Why Crestwood Equity Partners’ Crude Oil Exposure Could Increase
Crestwood Equity Partners
Crestwood Equity Partners (CEQP), a midstream MLP involved in natural gas transportation, natural gas gathering and processing, crude oil gathering, and crude oil and NGL (natural gas liquid) logistics, has the sixth-highest correlation with crude oil among MLPs. CEQP’s one-year correlation with crude oil was 0.44 on October 6, 2017.
Interested in CEQP? Don't miss the next report.
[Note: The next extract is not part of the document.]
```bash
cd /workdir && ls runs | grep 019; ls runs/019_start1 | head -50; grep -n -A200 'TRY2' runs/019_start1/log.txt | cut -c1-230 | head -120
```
Receive e-mail alerts for new research on CEQP
CEQP’s high correlation with crude oil could be due to its natural gas processing and crude oil logistics business. Crestwood Equity Partners expects to spend $380 million–$400 million on capital projects by the end of this year, of which $285 million–$295 million (or 74.3%) is expected to be spent on the expansion of its gathering and processing infrastructure. EnLink Midstream Partners (ENLK), Energy Transfer Partners (ETP), and DCP Midstream (DCP) are bullish on the expansion of their processing capacity.
On October 6, 2017, 60% of analysts surveyed by Reuters rated Crestwood Equity Partners a “hold,” 20% rated it a “buy,” and the remaining 20% rated it a “sell.” Stifel Nicolaus upgraded CEQP to “buy” in August. Overall, CEQP has seen two rating updates in 2017, and both were upgrades. CEQP’s average target price of $26.40 implies an ~8% upside potential based on its current price. In the next article, we’ll discuss the correlation between Golar LNG Partners (GMLP) and crude oil.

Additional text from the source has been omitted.